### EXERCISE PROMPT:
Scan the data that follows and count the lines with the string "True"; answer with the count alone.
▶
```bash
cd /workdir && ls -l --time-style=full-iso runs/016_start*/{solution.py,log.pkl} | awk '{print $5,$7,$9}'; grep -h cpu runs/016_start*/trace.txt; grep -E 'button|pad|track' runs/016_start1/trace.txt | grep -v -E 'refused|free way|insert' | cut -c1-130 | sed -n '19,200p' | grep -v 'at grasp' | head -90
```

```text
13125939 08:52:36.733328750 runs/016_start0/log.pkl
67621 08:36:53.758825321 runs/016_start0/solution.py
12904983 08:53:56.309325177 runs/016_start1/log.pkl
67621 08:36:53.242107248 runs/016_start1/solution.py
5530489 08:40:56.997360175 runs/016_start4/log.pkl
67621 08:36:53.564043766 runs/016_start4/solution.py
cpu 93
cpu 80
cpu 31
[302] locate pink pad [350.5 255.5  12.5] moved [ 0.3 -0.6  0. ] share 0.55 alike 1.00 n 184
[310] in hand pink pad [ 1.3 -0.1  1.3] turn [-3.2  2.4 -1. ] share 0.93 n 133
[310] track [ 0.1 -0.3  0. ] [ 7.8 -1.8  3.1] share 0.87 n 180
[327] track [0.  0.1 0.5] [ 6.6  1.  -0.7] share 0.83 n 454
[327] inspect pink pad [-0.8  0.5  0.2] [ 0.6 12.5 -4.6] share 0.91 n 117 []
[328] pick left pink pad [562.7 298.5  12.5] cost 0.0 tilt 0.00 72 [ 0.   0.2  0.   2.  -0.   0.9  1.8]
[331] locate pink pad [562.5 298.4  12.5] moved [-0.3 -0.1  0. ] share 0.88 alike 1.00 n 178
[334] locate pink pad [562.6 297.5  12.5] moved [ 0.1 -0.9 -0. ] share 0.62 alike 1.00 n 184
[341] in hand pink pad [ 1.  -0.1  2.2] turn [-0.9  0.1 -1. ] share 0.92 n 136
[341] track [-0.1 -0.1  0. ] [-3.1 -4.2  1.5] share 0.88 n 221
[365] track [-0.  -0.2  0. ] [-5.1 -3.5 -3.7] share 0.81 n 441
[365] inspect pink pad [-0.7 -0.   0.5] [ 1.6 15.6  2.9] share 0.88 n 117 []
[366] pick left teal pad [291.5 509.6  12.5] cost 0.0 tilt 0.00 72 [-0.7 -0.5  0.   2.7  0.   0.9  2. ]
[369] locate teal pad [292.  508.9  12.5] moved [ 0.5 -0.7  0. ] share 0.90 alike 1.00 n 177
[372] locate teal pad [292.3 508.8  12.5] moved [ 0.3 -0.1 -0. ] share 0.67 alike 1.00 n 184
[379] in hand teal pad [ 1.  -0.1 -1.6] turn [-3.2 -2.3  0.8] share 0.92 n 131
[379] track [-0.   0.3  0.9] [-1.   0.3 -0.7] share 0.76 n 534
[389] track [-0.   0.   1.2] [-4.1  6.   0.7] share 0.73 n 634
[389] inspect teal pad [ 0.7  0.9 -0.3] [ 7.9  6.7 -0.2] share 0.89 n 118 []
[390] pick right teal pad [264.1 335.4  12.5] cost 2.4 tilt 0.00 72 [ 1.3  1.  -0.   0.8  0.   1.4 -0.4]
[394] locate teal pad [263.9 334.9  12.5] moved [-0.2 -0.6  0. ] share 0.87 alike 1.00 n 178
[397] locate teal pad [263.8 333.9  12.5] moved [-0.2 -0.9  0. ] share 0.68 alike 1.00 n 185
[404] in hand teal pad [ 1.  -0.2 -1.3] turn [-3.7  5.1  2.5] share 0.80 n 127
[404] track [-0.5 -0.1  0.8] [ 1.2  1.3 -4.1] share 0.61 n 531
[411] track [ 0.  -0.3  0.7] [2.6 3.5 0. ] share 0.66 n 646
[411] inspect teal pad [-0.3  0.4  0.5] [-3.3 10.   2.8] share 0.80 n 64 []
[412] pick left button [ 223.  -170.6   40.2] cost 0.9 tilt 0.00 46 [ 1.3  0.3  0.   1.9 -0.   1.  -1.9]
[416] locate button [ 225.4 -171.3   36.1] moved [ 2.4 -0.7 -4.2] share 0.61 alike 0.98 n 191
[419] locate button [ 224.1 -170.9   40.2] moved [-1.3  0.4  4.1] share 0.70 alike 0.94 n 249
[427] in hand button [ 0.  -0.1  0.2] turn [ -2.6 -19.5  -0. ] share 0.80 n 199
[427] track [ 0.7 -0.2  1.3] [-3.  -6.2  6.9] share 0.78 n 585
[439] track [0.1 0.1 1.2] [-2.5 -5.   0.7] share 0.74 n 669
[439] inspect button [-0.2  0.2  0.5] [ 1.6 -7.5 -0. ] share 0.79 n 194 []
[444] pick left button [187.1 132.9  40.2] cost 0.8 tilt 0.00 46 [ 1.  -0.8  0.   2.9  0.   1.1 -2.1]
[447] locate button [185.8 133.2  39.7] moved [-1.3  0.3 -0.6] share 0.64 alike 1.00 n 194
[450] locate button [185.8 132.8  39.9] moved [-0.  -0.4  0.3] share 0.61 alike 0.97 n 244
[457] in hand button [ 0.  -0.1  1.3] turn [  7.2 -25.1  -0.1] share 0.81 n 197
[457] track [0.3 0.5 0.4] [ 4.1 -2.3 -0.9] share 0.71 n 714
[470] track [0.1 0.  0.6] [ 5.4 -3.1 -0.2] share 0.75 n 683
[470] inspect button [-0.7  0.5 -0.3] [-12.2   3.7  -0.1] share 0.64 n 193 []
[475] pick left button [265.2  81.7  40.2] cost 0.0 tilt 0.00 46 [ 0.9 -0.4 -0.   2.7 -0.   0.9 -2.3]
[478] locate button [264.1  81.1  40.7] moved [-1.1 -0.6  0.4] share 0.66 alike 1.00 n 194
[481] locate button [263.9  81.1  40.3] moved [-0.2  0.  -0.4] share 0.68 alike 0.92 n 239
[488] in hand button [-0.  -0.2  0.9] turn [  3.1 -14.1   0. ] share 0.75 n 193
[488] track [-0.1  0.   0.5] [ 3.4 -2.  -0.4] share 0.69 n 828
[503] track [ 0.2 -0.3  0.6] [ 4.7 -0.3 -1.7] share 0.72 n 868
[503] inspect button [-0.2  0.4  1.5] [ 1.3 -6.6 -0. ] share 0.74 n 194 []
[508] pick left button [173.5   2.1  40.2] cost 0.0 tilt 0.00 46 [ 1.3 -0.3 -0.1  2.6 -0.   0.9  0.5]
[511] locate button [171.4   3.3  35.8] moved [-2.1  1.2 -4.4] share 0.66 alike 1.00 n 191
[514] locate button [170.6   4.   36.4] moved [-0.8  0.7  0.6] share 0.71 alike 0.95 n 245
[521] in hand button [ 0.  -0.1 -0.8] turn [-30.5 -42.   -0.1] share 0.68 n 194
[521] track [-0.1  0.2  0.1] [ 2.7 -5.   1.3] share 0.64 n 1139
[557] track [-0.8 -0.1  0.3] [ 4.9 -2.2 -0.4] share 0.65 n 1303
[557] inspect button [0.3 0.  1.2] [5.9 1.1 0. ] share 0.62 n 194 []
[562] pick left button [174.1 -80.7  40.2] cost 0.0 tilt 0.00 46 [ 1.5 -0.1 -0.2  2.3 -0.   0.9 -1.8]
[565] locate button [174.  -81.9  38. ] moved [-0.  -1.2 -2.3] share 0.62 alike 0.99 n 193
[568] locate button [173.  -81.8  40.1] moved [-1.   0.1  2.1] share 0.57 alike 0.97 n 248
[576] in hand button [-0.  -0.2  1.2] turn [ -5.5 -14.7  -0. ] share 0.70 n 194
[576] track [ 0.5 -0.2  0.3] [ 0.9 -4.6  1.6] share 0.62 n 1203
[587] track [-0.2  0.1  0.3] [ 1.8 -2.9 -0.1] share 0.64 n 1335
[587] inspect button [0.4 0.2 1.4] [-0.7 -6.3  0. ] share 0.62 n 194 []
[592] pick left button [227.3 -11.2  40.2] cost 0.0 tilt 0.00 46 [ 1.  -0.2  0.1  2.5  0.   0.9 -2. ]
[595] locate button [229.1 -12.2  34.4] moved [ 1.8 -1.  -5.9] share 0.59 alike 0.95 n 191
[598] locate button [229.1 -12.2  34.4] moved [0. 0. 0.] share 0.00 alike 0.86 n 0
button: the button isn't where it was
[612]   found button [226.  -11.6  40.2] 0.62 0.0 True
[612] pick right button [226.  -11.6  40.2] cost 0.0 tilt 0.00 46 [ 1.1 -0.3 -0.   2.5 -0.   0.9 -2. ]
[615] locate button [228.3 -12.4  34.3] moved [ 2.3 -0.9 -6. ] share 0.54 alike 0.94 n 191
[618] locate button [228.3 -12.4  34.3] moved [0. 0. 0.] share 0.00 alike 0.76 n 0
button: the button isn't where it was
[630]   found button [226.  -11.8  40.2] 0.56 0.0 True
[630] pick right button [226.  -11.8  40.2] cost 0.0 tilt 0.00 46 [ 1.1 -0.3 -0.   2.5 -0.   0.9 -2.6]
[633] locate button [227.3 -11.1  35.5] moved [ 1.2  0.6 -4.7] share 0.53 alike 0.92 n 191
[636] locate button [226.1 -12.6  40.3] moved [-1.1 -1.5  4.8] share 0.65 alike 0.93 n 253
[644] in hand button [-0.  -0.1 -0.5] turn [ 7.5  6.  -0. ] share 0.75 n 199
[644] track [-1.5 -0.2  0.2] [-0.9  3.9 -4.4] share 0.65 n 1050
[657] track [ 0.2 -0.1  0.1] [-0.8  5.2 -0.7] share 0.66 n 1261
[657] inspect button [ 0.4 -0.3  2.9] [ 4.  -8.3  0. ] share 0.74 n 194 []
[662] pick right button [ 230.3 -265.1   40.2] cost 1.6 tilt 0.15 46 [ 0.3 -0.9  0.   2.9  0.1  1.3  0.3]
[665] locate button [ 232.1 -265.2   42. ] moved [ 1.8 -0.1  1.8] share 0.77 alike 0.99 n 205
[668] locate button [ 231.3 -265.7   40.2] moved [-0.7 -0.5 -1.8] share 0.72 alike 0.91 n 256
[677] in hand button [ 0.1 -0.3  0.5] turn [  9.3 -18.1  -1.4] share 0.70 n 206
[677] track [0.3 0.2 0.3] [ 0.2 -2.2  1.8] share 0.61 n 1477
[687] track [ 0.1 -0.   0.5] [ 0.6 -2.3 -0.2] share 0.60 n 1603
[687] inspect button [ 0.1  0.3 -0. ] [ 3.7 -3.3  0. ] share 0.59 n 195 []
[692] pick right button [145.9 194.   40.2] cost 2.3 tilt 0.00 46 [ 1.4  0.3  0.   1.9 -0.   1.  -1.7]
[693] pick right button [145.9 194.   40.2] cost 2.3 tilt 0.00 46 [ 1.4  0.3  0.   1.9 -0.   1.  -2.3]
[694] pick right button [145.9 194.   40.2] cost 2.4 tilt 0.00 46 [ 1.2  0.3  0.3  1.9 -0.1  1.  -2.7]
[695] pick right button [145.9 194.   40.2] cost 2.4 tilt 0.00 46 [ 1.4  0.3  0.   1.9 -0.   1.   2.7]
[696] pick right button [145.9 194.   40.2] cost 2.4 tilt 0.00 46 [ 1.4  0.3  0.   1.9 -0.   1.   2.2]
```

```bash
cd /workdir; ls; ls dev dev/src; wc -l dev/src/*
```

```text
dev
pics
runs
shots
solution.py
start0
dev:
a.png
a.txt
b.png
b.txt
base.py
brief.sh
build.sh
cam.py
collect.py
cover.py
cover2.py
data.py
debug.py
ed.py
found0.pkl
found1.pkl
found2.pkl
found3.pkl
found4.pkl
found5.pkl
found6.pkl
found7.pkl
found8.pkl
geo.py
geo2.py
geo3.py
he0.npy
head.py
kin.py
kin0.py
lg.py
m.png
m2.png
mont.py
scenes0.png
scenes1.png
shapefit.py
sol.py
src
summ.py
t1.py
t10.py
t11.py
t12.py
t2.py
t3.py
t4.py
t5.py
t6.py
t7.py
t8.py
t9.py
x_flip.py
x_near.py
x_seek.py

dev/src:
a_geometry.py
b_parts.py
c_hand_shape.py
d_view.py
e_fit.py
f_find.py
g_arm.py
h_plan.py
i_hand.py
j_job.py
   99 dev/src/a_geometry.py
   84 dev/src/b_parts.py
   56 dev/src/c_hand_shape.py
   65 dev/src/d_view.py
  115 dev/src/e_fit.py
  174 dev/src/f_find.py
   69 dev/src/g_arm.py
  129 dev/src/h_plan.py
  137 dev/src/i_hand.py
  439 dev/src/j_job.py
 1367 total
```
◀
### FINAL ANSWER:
2